Uma semana após operação mais letal da história, especialistas avaliam impactos na segurança pública do Rio

A maior e mais letal operação policial do Rio de Janeiro completa uma semana marcada por intensos debates sobre sua eficácia e os rumos da política de segurança pública, após o impacto da morte de 121 pessoas, sendo quatro policiais.


A maior e mais letal operação policial do Rio de Janeiro completa uma semana marcada por intensos debates sobre sua eficácia e os rumos da política de segurança pública, após o impacto da morte de 121 pessoas, sendo quatro policiais. Cerca de 2,5 mil agentes das Polícias Civil e Militar entraram nos Complexos da Penha e do Alemão para cumprir mandados da Operação Contenção, que busca combater a facção criminosa Comando Vermelho (CV).

Para a cientista social Silvia Ramos, que dirige o Centro de Estudos de Segurança e Cidadania (CESeC) e coordena a Rede de Observatórios de Segurança, a expectativa é de que pouca coisa mude na ação da facção dentro de favelas no Rio. Ela destaca que, apesar da proporção, a ação segue os moldes de operações anteriores que, em sua avaliação, não tiveram efeitos tão duradouros a longo prazo no combate ao crime organizado na periferia.

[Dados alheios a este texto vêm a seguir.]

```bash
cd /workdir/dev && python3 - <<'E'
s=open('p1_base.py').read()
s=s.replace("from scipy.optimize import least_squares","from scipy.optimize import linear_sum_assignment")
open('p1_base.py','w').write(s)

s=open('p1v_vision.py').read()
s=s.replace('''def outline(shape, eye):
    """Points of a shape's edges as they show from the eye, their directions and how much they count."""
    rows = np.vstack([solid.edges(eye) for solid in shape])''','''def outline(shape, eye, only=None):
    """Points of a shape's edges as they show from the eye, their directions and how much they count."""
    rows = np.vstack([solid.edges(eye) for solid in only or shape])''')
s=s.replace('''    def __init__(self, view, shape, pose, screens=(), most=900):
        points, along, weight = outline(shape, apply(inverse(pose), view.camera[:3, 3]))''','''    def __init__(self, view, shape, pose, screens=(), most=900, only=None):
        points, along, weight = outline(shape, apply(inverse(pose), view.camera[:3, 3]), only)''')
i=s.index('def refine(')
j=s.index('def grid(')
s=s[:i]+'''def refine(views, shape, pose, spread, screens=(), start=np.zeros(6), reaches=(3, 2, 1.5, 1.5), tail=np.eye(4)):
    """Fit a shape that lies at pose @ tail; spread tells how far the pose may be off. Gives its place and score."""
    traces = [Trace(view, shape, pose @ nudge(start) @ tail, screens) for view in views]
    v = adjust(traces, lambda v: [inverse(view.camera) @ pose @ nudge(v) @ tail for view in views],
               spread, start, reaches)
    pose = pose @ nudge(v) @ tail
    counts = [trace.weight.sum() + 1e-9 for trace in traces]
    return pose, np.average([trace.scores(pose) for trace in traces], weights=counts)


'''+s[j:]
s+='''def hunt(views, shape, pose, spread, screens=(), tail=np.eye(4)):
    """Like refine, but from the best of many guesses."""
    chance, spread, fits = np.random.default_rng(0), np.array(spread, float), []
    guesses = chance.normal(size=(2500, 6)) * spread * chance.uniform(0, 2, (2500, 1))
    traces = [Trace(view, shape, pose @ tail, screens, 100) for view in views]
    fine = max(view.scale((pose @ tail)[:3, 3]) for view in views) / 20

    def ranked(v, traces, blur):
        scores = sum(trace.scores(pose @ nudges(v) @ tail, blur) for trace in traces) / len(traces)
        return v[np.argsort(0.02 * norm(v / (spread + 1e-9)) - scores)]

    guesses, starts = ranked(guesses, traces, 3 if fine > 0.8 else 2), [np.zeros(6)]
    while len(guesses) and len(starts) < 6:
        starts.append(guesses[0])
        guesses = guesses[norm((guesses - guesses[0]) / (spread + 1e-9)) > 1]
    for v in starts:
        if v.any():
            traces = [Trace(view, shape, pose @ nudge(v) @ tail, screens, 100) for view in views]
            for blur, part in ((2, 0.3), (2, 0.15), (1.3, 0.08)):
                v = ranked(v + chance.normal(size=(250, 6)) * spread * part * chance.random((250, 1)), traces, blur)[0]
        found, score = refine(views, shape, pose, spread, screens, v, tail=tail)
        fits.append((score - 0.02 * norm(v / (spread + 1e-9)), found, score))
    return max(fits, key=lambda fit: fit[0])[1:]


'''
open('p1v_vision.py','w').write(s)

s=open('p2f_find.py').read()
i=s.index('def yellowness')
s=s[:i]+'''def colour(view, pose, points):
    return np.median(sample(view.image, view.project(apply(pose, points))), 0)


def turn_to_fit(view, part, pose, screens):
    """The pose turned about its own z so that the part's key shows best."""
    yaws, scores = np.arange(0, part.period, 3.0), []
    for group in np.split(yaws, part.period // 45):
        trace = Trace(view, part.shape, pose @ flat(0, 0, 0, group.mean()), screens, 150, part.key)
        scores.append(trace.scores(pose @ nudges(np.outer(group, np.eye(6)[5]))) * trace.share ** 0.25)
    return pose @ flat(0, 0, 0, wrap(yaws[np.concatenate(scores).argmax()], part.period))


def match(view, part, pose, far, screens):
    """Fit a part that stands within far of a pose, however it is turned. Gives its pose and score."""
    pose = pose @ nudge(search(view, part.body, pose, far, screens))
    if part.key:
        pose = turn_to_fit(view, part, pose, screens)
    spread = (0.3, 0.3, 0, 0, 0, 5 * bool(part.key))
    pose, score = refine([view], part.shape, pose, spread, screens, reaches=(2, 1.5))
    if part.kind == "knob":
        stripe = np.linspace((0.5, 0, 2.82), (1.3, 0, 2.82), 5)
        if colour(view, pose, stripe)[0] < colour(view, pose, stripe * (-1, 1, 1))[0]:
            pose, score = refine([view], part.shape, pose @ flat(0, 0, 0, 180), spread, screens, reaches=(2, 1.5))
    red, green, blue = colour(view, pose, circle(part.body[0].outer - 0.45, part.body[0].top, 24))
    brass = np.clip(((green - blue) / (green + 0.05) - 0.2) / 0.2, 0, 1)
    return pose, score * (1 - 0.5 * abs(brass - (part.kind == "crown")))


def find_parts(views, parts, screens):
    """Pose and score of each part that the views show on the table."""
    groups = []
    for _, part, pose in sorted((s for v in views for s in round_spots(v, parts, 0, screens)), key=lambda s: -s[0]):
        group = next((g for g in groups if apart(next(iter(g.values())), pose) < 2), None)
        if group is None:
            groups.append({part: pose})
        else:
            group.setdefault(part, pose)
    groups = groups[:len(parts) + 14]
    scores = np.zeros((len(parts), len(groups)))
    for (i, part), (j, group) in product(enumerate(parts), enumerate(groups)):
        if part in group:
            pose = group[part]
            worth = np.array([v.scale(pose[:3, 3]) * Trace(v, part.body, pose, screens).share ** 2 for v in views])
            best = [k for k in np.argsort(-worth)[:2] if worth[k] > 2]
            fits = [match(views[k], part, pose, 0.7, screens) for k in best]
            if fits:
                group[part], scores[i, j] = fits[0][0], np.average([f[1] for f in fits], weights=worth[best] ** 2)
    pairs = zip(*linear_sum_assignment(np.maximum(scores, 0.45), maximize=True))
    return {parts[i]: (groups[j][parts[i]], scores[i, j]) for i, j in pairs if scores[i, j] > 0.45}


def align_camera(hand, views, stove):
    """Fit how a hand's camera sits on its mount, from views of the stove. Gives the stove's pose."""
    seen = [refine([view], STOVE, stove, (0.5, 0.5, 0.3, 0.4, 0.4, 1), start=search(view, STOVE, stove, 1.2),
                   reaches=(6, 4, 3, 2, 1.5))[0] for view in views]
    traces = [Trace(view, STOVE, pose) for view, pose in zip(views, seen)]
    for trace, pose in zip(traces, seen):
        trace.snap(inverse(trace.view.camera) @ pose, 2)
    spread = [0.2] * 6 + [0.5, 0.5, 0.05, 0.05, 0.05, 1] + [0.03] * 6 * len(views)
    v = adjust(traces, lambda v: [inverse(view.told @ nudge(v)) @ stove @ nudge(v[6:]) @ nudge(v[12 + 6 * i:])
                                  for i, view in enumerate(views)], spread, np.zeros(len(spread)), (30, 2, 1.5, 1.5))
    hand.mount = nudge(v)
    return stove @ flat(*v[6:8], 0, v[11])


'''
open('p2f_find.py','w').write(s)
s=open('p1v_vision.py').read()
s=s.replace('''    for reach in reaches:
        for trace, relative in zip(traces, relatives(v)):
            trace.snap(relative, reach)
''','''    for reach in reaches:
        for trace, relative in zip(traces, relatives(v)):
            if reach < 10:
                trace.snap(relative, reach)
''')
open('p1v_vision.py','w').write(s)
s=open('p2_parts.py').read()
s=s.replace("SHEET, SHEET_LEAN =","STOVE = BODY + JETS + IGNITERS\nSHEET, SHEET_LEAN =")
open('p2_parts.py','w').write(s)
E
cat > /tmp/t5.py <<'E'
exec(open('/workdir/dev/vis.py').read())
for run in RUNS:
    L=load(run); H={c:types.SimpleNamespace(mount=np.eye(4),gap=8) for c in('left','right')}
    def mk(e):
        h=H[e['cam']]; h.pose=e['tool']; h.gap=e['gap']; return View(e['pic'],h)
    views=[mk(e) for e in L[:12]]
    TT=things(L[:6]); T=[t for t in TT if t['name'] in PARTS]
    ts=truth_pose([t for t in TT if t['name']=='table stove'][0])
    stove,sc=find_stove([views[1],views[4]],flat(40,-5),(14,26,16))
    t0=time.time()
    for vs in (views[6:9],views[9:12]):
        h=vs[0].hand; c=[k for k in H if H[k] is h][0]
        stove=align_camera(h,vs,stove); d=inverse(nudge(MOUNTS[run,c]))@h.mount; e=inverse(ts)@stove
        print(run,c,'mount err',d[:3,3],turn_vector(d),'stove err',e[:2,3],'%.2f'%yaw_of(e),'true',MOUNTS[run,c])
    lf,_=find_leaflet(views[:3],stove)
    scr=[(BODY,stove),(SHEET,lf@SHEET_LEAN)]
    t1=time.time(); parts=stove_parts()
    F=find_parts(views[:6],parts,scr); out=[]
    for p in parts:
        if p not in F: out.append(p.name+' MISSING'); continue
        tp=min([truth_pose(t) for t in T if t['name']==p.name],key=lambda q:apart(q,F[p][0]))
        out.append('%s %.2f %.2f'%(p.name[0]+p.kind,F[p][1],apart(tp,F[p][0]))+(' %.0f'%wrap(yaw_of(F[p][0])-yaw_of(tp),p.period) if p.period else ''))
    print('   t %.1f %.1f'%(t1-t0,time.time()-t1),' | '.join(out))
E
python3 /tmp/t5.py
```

“A polícia saiu do complexo da Penha e do Alemão e não vai entrar de novo, porque lá ainda está cheio de homens armados a mando do CV, assim como em muitas outras partes da cidade e do Brasil. Nós estamos utilizando esse tipo de política de segurança nos últimos 30 anos – este governo especificamente do Claudio Castro utilizou isso radicalmente – e as facções se fortaleceram ainda mais”, destacou a pesquisadora.

Realizada na última terça (28), Operação Contenção enviou 2,5 mil agentes para Penha e Alemão; 121 pessoas morreram – Foto: Divulgação/Polícia Militar

O pesquisador Jonas Pacheco, que também integra a Rede de Observatórios de Segurança, concorda que a ação não diminui, em um escopo geral, o domínio da facção no Rio. Para ele, os resultados da ação podem até provocar um enfraquecimento superficial, mas não afetam diretamente os núcleos de comando do CV.

“Se a gente pensa em um enfraquecimento sólido, no sentido de diminuir, de fato, os domínios territoriais, a gente não vai ver enfraquecimento nenhum da facção. O modo estratégico de atuação do Comando Vermelho não se dá majoritariamente no complexo do Alemão ou nessas regiões historicamente estigmatizadas como áreas perigosas e conflagradas”, afirma.

Na avaliação do governo estadual e das secretarias de Polícia, a ação foi considerada “um sucesso” e representou “o maior baque que o Comando Vermelho já tomou” no Rio. Passados alguns dias, porém, especialistas estimam que o impacto real da ação no contexto da criminalidade nas periferias fluminenses é um pouco mais complexo do que o sugerido.

Para especialistas, principal impacto é eleitoral

Outro ponto em que ambos concordam é nos impactos eleitorais da ação. Silvia aponta que o escopo da operação não necessariamente indica uma postura estratégica da Polícia, mas dialoga com tópicos de interesse público que devem estar no centro do debate eleitoral no próximo ano.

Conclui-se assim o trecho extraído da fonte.